Academic work
In 1966, de Man met Jacques Derrida at a conference at Johns Hopkins University on structuralism during which Derrida first delivered his essay "Structure, Sign, and Play in the Discourse of the Human Sciences". The two became close friends and colleagues. De Man elaborated a distinct deconstruction in his philosophically-oriented literary criticism of Romanticism, both English Romanticism and German Romanticism, with particular attention to William Wordsworth, John Keats, Maurice Blanchot, Marcel Proust, Jean-Jacques Rousseau, Friedrich Nietzsche, Immanuel Kant, G.W.F. Hegel, Walter Benjamin, William Butler Yeats, Friedrich Hoelderlin and Rainer Maria Rilke.While de Man's work in the 1960s is normally distinguished from his deconstructive work in the 1970s, there is considerable continuity. His 1967 essay "Criticism and Crisis" argues that because literary works are understood to be fictions rather than factual accounts, they exemplify the break between a sign and its meaning: literature "means" nothing, but critics resist this insight because it lays bare "the nothingness of human matters" (de Man quoting Rousseau, one of his favorite authors). De Man would later observe that, due to this resistance to acknowledging that literature does not "mean", English departments had become "large organizations in the service of everything except their own subject matter" ("The Return to Philology"), as the study of literature became the art of applying psychology, politics, history, or other disciplines to the literary text, in an effort to make the text "mean" something.

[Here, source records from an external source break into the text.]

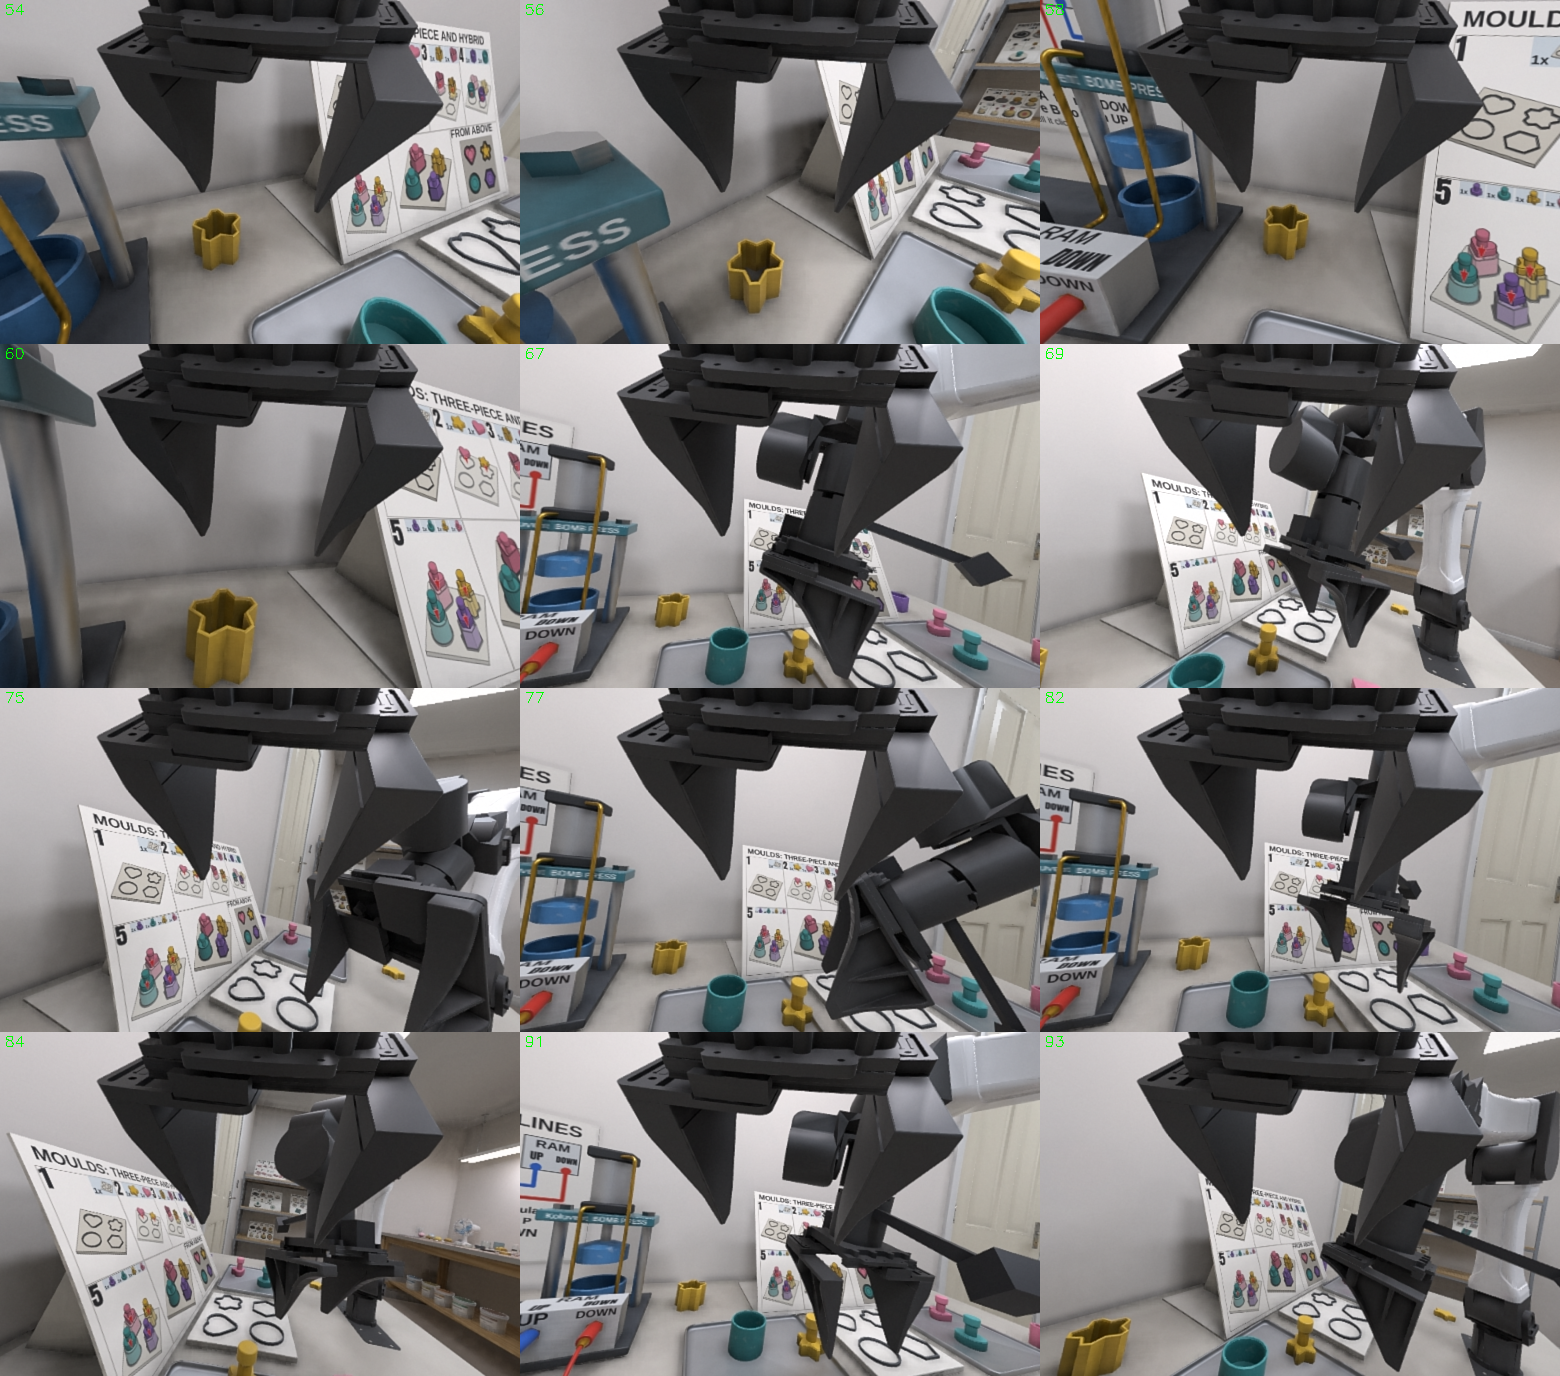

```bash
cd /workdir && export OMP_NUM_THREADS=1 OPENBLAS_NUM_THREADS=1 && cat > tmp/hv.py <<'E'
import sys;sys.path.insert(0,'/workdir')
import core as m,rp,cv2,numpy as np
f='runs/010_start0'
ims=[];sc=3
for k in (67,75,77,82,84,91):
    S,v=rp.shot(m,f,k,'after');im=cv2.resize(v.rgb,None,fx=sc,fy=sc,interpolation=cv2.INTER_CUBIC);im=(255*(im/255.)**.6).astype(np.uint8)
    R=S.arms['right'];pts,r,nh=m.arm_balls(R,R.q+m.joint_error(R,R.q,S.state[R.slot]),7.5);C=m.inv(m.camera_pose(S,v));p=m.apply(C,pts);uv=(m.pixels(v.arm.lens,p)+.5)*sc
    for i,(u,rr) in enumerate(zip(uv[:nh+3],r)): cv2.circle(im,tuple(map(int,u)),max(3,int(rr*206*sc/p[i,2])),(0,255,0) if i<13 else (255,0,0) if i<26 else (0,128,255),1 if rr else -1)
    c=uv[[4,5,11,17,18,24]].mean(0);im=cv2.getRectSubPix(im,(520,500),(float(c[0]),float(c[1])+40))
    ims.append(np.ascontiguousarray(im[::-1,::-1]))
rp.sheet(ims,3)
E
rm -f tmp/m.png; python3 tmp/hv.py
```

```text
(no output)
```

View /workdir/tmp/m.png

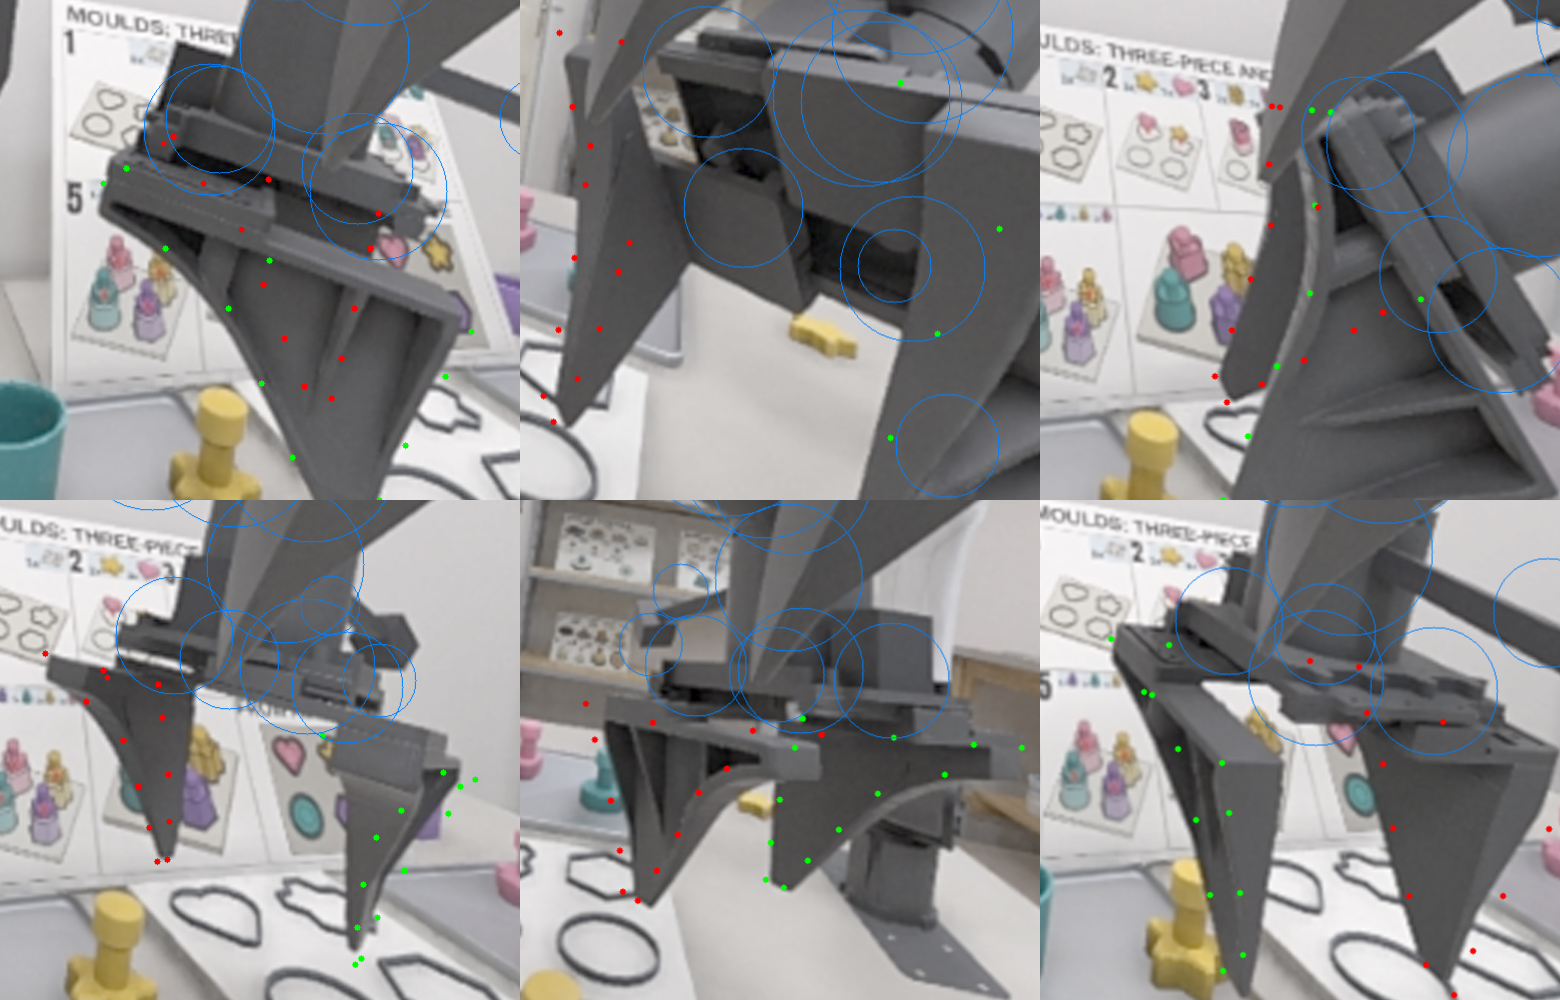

Among the central threads running through de Man's work is his attempt to tease out the tension between rhetoric (which in de Man's usage tends to mean figural language and trope) and meaning, seeking out moments in the text where linguistic forces "tie themselves into a knot which arrests the process of understanding."[1] De Man's earlier essays from the 1960s, collected in Blindness and Insight,[2] represent an attempt to seek out these paradoxes in the texts of New Criticism and move beyond formalism. One of De Man's central topoi is of the blindness on which these critical readings are predicated, that the "insight seems instead to have been gained from a negative movement that animates the critic's thought, an unstated principle that leads his language away from its asserted stand...as if the very possibility of assertion had been put into question."[3] Here de Man attempts to undercut the notion of the poetic work as a unified, atemporal icon, a self-possessed repository of meaning freed from the intentionalist and affective fallacies. In de Man's argument, formalist and New Critical valorization of the "organic" nature of poetry is ultimately self-defeating: the notion of the verbal icon is undermined by the irony and ambiguity inherit within it. Form ultimately acts as "both a creator and undoer of organic totalities," and "the final insight...annihilated the premises which led up to it."[4]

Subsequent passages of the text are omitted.